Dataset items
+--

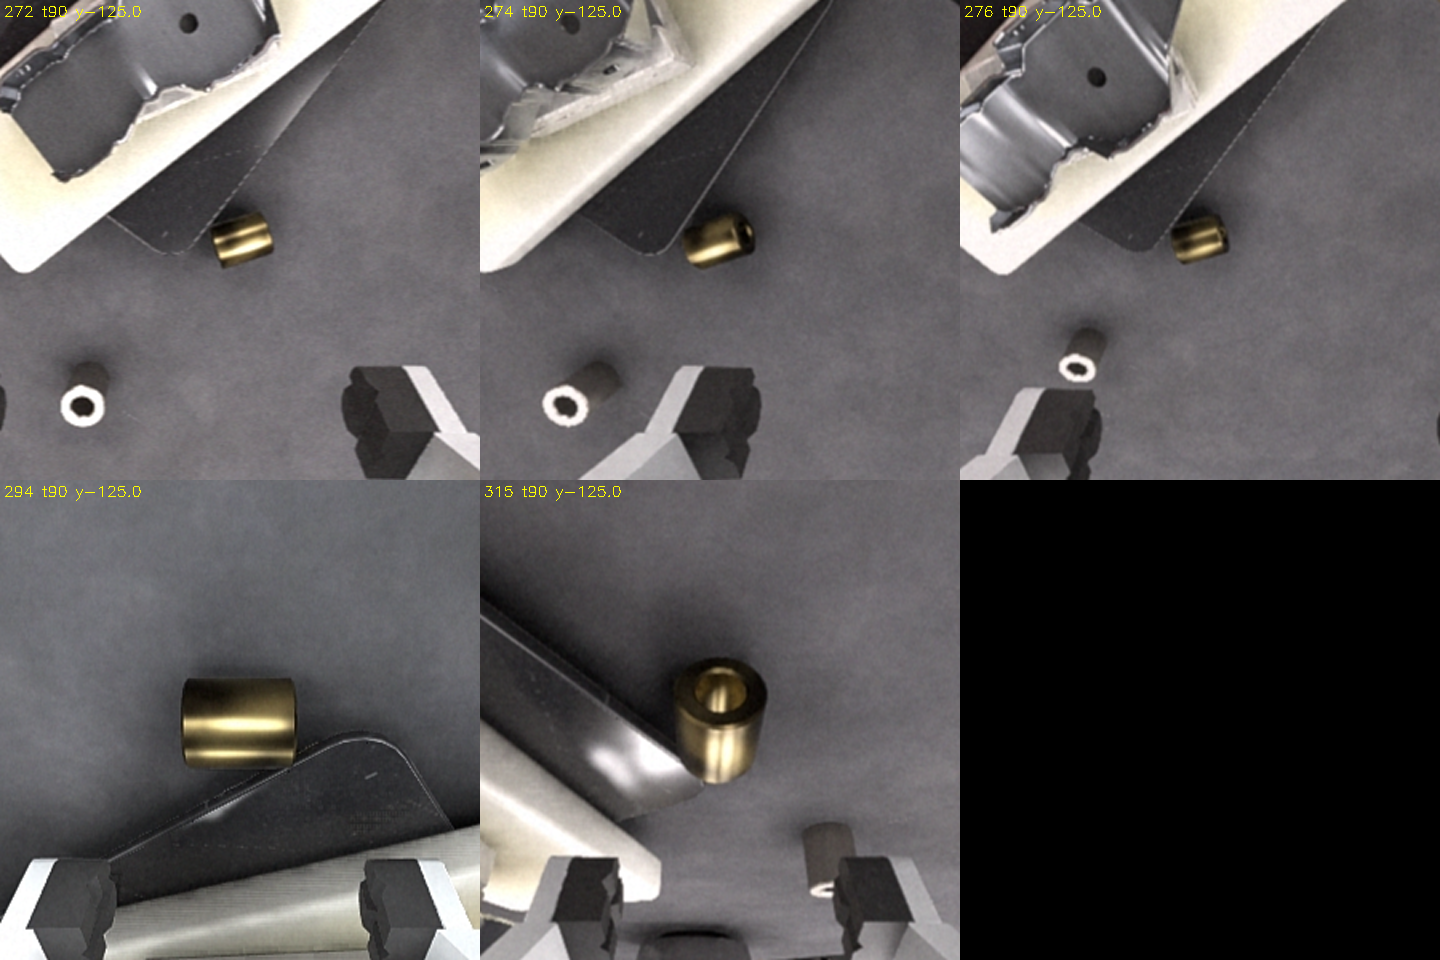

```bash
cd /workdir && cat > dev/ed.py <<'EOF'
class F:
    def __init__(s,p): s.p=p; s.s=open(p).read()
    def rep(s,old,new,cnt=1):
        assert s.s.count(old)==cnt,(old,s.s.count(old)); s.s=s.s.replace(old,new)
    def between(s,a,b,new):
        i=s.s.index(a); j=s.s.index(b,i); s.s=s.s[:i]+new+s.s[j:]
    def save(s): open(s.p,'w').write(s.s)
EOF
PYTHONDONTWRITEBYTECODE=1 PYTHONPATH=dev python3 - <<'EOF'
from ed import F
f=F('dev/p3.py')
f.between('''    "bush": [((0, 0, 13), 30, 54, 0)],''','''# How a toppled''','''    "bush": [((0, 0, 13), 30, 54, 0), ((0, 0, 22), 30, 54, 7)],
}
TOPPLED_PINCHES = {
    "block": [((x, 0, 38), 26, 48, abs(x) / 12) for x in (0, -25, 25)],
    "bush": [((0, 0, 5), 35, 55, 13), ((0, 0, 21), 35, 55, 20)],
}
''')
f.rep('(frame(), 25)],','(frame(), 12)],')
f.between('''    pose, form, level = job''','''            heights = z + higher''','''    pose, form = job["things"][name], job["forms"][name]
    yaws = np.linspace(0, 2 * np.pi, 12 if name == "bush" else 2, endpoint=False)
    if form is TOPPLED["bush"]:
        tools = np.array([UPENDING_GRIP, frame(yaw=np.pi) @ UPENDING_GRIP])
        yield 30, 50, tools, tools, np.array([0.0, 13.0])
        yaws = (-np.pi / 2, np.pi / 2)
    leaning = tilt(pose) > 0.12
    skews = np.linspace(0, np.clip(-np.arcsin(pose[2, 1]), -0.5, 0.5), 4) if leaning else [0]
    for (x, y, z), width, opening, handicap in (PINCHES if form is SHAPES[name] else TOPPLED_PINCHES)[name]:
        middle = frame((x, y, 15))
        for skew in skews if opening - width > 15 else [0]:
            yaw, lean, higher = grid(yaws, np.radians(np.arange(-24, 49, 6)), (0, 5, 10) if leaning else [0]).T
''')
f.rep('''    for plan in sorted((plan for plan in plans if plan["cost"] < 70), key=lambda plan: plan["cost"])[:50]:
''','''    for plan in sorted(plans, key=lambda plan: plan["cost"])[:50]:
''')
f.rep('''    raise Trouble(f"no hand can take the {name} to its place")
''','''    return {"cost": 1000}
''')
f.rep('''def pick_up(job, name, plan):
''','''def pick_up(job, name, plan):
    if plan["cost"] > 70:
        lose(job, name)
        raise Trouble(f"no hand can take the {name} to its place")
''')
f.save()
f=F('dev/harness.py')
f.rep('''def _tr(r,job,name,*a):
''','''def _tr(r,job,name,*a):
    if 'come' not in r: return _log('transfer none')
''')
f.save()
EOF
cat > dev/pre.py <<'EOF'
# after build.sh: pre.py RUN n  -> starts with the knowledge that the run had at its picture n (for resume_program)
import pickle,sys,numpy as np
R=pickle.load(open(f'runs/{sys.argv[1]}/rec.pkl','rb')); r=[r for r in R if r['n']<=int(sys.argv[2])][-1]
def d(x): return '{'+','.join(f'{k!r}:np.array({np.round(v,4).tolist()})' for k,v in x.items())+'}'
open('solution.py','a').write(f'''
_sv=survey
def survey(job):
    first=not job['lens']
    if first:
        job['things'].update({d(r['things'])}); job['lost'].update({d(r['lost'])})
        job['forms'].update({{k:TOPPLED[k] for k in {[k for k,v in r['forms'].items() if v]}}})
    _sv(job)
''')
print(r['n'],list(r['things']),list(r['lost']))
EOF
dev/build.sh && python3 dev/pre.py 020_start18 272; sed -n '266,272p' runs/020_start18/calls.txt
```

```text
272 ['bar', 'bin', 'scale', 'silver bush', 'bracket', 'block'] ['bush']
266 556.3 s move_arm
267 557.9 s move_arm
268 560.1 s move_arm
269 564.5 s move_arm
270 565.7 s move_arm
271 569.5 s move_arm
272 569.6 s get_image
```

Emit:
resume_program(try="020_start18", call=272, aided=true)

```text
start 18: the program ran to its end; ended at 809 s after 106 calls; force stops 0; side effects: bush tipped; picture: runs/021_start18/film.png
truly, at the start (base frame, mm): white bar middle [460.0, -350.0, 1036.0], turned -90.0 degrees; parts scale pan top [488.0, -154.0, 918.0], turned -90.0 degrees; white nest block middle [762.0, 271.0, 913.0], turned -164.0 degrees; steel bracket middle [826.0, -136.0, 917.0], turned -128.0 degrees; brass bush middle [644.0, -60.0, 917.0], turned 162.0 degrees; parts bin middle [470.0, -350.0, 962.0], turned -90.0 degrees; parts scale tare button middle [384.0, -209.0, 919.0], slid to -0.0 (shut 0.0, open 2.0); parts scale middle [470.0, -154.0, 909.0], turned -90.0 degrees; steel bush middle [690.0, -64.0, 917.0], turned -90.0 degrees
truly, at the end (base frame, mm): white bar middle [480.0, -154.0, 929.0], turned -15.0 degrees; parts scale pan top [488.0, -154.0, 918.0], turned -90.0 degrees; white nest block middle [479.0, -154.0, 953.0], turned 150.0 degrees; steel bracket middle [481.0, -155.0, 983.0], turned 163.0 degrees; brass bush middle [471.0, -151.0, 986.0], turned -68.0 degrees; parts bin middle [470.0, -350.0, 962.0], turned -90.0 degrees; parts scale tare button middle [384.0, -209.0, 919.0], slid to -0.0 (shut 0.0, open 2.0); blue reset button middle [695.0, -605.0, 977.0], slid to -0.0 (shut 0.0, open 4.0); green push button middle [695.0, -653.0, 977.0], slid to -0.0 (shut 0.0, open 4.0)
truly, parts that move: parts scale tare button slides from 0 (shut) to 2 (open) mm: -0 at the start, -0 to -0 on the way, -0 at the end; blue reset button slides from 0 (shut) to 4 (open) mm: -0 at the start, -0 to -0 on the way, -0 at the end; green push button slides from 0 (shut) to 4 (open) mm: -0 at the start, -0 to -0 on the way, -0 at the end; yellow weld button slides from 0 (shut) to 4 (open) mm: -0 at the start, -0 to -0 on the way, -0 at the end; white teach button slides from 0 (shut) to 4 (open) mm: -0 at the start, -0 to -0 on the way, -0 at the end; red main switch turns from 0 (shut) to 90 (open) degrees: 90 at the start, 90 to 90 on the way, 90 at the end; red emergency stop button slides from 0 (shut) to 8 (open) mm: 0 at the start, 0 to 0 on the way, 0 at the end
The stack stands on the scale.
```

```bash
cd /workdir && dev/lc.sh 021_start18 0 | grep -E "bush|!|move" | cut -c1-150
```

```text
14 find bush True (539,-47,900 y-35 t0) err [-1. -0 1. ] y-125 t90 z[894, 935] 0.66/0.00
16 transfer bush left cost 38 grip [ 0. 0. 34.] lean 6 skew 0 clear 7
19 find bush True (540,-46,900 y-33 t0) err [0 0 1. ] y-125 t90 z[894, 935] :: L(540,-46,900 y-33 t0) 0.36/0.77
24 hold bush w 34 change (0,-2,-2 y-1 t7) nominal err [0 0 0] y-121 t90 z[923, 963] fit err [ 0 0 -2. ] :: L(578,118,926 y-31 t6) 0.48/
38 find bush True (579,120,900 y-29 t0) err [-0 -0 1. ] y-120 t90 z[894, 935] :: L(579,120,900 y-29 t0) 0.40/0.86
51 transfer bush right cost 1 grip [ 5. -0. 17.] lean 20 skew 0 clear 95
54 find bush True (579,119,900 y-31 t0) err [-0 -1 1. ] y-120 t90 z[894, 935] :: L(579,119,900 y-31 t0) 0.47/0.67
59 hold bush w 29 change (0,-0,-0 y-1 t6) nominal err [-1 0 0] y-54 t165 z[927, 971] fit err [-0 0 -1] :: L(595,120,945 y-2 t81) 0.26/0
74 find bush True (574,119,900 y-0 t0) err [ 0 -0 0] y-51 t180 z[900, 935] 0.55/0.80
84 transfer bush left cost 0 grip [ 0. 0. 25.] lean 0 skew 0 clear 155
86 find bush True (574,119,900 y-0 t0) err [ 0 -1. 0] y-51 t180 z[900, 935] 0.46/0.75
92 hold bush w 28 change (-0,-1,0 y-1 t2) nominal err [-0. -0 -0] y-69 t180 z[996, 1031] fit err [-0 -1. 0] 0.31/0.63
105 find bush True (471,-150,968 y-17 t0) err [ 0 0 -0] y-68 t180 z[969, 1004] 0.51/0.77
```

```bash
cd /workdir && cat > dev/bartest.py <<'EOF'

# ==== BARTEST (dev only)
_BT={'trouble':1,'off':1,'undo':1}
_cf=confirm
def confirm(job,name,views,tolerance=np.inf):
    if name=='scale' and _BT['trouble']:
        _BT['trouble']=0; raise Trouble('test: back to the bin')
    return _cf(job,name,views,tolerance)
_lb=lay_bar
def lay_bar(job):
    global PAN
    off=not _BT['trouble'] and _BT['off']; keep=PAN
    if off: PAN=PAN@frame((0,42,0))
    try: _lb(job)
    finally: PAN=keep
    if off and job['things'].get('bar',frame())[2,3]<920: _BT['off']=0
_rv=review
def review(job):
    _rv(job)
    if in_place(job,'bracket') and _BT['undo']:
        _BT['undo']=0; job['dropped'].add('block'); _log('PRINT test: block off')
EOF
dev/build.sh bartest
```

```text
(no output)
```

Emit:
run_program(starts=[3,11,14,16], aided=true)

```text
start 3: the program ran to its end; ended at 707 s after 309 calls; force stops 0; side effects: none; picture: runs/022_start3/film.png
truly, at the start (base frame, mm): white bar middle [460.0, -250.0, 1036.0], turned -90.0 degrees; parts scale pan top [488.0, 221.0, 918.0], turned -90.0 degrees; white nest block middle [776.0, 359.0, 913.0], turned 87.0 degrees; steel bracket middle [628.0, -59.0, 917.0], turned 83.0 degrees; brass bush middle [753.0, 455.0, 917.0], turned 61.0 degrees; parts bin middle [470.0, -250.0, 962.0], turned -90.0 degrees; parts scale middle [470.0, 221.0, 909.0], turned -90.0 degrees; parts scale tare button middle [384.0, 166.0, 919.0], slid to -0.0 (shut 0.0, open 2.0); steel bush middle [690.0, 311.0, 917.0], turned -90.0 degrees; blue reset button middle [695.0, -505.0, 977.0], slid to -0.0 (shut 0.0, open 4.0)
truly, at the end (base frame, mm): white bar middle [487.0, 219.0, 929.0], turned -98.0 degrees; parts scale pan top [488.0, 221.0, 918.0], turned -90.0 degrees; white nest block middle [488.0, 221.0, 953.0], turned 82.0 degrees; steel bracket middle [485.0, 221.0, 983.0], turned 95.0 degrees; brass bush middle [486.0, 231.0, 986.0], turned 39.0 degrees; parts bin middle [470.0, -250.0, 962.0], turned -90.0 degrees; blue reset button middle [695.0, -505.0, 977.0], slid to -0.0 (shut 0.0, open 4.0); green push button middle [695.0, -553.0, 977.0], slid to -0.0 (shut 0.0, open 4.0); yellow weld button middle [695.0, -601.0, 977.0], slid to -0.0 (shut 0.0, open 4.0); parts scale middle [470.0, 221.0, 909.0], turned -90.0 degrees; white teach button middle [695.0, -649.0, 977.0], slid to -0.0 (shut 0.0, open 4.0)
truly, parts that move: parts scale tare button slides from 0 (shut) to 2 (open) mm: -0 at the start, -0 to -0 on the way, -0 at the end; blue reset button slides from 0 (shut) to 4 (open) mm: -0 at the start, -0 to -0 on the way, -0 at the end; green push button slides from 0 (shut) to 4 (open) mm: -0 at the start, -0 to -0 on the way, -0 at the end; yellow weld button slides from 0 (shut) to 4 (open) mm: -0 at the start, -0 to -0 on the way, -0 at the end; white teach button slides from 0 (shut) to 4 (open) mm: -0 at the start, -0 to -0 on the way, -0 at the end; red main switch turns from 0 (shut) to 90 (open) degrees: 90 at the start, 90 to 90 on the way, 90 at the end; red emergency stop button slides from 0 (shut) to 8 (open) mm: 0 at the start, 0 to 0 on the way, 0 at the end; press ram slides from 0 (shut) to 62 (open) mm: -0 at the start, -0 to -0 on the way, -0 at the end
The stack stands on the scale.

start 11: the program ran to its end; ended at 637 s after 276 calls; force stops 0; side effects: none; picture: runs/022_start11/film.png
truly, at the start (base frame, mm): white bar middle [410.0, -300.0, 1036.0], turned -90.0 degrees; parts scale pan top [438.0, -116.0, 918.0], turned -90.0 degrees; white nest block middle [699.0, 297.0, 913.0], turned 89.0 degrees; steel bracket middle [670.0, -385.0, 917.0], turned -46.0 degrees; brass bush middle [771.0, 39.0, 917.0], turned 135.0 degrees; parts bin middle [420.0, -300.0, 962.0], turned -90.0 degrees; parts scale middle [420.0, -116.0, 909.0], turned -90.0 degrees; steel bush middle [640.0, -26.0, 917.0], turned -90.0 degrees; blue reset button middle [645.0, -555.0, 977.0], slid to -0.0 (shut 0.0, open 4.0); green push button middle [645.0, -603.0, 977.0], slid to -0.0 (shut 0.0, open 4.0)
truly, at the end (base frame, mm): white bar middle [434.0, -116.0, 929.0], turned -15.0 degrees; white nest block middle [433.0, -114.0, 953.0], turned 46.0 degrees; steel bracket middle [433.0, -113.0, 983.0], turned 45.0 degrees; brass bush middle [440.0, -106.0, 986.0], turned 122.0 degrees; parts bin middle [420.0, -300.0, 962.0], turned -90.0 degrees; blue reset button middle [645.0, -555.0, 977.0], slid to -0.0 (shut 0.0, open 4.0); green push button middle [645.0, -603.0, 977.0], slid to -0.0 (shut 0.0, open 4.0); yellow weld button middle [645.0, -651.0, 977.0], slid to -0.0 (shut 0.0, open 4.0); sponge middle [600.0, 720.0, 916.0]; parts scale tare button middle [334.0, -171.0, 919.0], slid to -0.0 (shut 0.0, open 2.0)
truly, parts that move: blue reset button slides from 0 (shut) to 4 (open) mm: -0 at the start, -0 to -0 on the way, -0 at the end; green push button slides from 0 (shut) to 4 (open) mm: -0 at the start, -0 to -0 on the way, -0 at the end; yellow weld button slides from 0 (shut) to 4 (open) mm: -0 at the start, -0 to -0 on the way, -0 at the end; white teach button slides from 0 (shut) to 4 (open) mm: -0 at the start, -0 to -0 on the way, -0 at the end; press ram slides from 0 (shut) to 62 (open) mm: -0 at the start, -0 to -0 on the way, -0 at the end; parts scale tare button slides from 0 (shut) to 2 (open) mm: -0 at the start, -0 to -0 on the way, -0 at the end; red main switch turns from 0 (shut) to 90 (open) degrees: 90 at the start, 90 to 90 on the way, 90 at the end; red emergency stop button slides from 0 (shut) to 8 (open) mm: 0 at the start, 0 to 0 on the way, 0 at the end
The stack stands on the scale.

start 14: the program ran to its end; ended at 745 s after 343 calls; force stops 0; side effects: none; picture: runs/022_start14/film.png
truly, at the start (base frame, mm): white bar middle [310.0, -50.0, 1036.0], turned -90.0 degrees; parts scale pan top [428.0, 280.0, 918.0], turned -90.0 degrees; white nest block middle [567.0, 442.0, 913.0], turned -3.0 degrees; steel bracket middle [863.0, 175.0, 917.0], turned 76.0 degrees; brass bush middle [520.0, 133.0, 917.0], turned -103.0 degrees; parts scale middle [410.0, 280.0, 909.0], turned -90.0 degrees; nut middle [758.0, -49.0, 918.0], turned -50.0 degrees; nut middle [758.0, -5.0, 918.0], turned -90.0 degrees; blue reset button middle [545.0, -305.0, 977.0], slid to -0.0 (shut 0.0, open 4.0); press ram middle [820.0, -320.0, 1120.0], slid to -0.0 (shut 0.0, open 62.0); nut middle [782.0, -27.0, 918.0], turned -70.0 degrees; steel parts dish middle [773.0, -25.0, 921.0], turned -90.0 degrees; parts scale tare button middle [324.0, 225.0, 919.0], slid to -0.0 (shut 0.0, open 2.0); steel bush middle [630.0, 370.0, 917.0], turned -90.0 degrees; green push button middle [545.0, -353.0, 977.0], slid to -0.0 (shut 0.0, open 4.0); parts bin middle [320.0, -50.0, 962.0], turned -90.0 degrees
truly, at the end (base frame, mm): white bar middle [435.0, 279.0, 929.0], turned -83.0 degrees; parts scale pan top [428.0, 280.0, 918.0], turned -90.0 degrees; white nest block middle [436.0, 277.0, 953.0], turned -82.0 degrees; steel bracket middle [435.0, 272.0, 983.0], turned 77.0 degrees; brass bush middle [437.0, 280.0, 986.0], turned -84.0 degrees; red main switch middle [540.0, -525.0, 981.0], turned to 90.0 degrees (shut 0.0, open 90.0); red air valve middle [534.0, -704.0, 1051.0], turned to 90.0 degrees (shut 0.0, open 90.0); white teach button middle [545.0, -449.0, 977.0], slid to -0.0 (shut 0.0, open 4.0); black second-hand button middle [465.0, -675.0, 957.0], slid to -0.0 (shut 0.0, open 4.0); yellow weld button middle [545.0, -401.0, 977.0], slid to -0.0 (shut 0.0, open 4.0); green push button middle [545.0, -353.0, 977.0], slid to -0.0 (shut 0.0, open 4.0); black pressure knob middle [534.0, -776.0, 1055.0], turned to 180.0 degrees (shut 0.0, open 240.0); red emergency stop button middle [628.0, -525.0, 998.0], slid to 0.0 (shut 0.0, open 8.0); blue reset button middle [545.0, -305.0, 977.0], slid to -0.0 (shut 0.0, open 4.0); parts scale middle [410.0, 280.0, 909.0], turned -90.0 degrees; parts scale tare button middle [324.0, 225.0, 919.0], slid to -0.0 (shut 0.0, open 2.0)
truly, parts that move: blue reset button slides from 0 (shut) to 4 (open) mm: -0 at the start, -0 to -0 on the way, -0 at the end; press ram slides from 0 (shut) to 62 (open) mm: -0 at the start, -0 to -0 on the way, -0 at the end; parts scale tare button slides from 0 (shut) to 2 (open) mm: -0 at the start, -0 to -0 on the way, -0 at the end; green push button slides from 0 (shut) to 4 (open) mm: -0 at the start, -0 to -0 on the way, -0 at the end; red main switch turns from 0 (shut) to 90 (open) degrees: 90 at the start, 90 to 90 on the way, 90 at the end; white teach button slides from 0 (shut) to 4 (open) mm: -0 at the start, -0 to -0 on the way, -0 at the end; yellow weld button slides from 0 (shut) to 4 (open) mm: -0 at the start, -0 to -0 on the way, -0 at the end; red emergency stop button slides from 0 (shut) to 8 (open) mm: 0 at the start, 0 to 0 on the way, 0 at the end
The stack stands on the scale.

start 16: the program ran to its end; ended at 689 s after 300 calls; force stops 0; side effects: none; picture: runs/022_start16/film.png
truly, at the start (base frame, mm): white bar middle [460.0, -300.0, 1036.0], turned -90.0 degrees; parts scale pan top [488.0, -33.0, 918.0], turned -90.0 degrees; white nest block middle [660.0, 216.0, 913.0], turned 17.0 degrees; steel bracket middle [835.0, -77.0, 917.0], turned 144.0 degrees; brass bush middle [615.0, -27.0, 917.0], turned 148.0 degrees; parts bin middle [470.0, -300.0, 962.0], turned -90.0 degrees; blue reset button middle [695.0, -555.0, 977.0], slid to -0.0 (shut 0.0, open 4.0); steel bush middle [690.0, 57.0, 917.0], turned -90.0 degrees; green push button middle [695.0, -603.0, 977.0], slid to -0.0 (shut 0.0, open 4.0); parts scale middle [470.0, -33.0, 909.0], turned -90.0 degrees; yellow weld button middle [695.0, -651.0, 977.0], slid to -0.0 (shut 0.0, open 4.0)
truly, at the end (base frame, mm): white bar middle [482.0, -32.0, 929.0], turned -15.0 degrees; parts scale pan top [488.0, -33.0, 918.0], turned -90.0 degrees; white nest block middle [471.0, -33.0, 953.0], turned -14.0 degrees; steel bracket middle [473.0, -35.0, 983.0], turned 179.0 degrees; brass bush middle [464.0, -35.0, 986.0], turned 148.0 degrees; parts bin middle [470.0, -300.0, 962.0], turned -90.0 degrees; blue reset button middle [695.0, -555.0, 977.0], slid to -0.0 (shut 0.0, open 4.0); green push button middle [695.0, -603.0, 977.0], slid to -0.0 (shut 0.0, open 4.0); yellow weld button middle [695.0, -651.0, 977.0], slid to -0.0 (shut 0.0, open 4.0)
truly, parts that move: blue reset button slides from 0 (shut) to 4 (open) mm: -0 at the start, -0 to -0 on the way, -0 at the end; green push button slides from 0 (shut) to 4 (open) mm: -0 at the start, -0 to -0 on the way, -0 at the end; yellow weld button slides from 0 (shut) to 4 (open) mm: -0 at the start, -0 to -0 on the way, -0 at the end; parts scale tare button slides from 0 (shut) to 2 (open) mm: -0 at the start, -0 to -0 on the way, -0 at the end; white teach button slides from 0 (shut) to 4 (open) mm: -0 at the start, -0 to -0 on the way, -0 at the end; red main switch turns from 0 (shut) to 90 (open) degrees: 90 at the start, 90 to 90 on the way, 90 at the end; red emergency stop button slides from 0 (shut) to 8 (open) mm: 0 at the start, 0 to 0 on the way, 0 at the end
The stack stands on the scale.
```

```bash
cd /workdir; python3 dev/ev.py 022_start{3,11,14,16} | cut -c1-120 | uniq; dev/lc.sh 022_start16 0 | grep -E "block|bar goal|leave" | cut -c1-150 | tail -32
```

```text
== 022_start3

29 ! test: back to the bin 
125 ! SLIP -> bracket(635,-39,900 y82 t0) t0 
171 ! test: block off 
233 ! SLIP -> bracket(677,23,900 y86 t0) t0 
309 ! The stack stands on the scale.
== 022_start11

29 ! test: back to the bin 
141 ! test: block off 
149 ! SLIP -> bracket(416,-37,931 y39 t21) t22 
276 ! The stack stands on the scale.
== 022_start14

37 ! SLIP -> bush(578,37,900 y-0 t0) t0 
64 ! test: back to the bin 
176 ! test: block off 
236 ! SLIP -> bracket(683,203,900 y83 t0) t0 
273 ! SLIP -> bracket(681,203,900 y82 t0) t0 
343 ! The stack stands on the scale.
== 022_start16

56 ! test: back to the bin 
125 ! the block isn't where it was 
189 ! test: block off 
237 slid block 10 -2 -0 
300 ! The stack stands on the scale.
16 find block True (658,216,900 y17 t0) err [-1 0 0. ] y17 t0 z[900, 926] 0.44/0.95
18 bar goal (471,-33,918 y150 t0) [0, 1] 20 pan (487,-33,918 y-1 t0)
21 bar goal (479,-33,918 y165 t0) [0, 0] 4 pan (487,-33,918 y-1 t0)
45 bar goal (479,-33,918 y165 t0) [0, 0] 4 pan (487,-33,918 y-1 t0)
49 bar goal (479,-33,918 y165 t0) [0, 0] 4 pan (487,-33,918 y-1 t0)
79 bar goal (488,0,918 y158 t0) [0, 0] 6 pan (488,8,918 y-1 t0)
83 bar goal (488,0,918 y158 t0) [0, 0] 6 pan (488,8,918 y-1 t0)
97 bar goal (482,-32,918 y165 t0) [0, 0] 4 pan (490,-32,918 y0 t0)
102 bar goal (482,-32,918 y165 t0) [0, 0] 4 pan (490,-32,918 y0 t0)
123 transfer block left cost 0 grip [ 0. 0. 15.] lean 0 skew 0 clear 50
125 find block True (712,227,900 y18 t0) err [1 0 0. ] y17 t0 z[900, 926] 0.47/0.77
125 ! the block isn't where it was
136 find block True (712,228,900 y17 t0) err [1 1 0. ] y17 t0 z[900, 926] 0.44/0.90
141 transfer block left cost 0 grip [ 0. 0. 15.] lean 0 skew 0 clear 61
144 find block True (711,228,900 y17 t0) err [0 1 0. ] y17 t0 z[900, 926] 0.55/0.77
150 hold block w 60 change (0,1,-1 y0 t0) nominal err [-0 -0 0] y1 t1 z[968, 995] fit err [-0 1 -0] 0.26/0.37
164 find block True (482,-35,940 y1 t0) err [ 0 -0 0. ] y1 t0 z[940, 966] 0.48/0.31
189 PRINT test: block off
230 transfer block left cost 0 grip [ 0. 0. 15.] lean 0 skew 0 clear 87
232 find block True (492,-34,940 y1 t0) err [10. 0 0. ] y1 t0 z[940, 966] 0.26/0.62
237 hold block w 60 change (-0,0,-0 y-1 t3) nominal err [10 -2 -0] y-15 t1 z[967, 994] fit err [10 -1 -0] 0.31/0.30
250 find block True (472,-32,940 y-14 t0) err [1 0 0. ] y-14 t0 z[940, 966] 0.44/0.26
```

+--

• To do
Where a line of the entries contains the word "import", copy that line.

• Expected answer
from ed import F
import pickle,sys,numpy as np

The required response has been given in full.